The subway disaster the day before changed the subway platform dynamics the next morning. Commuters who normally tried to pretend that nobody else actually existed were swapping war stories of the previous day's adventures. The week before, I'd felt like an outsider because I reacted to things no one else seemed to see. Today, I felt like an outsider in a different way. Or maybe I was the ultimate insider because I'd known something no one else did. Yeah, that was it. For once in my life I was the person in the know. I had to fight back a smile as I eavesdropped on conversations about sitting for an hour in the subway tunnel. It was like finding a great deal at the Neiman Marcus outlet and feeling smugly superior that there were people out there wearing the same thing who'd paid the full price. I'd felt guilty about Marcia being stuck, but I didn't owe these people anything.
The access to insider information made me feel somewhat better about heading to the dreary verification office. My specific office might be miserable, but there were definite benefits to working for a company like this.
Kim was already in the office when I arrived. She glared at me before returning to whatever it was she was working on. Since our job didn't appear to require extra work while we were in the office, I wondered what she was up to. There had to be something in place to keep people from writing tell-all books about a magical company. Not that anyone would believe anything she wrote. She could possibly hit the best-seller list if she sold it as a novel, though.
I went to the kitchen area and put my lunch in the refrigerator, poured coffee into the cup I'd brought from home, and added cream and sugar before returning to my desk and getting Owen's books out of the drawer. I'd just started reading about the use of magic during Arthur's reign when Gregor arrived. He grunted at us and went to his desk. Angie, Gary, and Rowena drifted in a few minutes later, along with two other people I hadn't met the day before. They didn't seem to notice that there was a new person in the office, and I didn't feel perky enough to initiate the introductions. The ones I'd met already thought I was an apple polisher, and I didn't want to add to my reputation.
Unfortunately, my reputation got added to without me doing anything. "Katie, good call on that meeting yesterday," Gregor called from his desk.

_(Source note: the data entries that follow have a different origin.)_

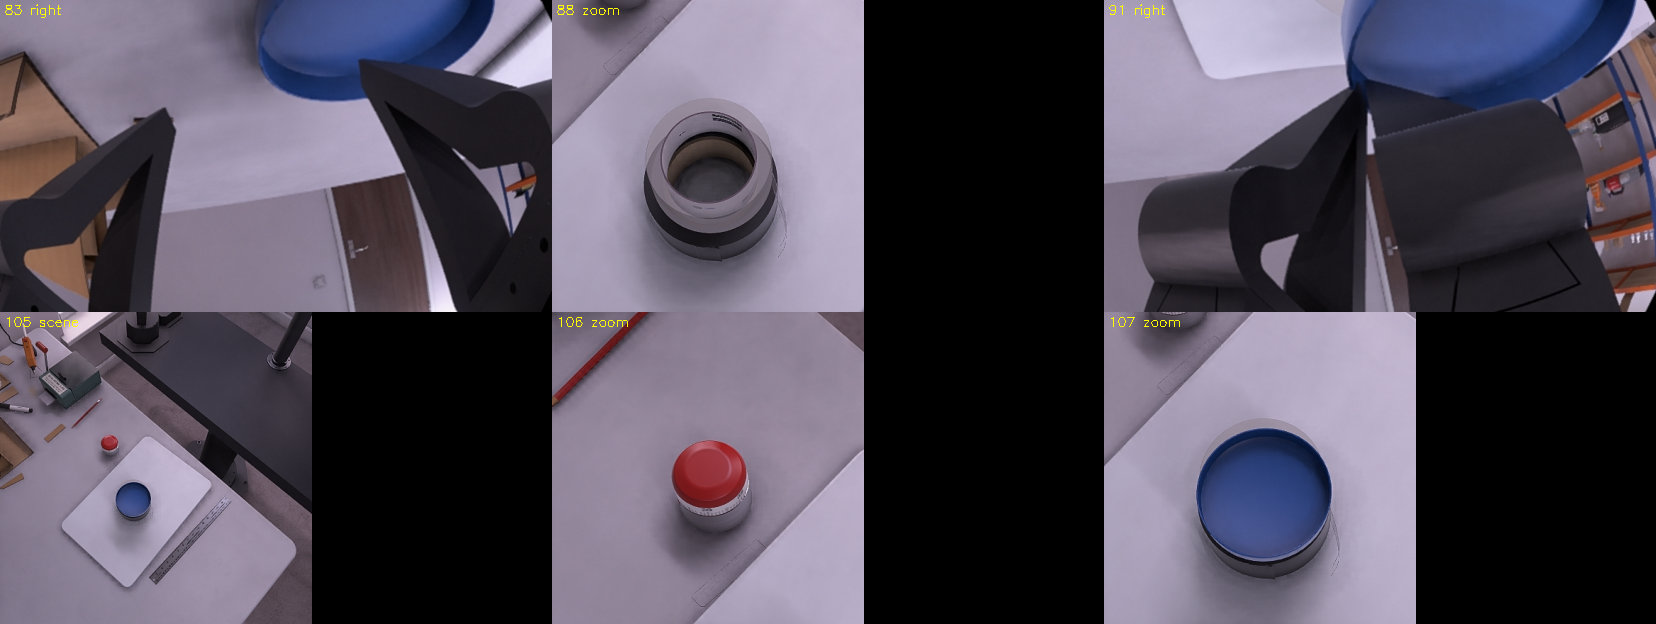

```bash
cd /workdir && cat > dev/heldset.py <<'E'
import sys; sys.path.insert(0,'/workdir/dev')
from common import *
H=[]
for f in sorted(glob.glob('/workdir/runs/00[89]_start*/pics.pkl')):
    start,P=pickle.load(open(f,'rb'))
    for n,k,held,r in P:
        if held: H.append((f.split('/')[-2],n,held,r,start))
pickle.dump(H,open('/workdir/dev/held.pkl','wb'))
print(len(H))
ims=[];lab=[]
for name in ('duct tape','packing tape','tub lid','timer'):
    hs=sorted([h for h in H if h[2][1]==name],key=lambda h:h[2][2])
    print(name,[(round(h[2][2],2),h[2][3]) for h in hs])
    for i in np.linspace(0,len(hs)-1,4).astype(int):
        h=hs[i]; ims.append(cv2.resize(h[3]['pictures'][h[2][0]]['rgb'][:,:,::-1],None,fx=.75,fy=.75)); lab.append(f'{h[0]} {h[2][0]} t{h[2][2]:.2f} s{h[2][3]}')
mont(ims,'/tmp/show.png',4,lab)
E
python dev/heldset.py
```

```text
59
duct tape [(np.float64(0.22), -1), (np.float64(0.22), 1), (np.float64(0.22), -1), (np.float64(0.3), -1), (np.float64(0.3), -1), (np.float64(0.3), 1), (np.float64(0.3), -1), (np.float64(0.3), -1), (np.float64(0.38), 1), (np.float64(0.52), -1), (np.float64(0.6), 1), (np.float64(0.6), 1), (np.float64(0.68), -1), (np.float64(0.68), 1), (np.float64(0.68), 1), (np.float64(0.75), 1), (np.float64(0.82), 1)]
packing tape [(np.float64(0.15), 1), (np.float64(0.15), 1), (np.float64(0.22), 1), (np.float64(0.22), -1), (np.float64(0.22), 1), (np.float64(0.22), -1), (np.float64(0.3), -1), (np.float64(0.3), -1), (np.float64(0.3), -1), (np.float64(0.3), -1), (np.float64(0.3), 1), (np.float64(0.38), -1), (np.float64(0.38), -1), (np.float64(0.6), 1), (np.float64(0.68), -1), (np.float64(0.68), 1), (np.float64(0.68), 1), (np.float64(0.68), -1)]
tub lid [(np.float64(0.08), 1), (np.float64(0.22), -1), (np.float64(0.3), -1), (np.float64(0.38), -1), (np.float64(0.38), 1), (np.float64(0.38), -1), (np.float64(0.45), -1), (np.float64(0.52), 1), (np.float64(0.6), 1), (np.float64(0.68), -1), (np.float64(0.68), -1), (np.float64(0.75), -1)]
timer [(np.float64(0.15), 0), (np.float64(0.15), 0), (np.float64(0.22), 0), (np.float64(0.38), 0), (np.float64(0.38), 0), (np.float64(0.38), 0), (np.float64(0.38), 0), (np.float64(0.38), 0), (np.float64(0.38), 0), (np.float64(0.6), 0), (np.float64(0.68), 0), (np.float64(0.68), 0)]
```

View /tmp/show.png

The others all turned to look at me, and none of them looked happy. I was particularly glad that Kim couldn't use magic, whether or not it was kosher to do harm with an MSI spell. "Thank you," I said to Gregor before burying my head in the book. I decided to put off my talk with Rod, for fear I'd look even more like I was coming in to shake things up, no matter how badly they needed to be shaken.
Fortunately, calls for verification started coming in, and the staff was sent off to various parts of the company, which meant I had fewer people glaring at me. Gregor didn't send me to shadow anyone, for which I was grateful. I wasn't sure I wanted much one-on-one time with these people. Finally, he called my name. "You can go out on your own today, given how well you handled yourself yesterday," he said grudgingly. Angie looked up from changing her nail polish to a hot-pink shade and rolled her eyes. "We need you to take a sales call. Head down to the sales department."
I put a slip of paper in my book to mark my place and hurried out of the office. I wasn't sure how I'd find Sales, but my memory was better than I thought, for I found myself there without any false turns.
Once inside the suite, I called out, "Hi, did anyone call for verification?"
A tall elf who looked incongruous wearing a business suit stuck his head out of his office door and said, "Be with you in a sec." It looked like Tolkien's version of elves was the accurate one. That was nice to know. I liked the idea of tall, elegant creatures far more than I liked the short, cute little things that appear in animated Christmas specials or Keebler commercials.
He reappeared a few seconds later and stuck a hand out at me. "Hi, Selwyn Momingbloom, MSI Outside Sales." After shaking my hand, he gave me a business card.
"Katie Chandler, Verification," I said, but I didn't have a business card to give him.
It was somewhat disconcerting to see an elf acting like a high-end car salesman.
Legolas wasn't supposed to sell cars.
"Okay, Katie, shall we?" He ushered me toward the door, which flew open at our approach. "We're doing a check on one of our retail outlets. I need you to let me know what the place really looks like, in case they've got merchandise hidden."
"What should I look for?"
"You tell me what you see, and I'll decide if it should or shouldn't be there." We reached the lobby, where Selwyn called out to the security guard/butler, "Hughes, we're gonna need transport."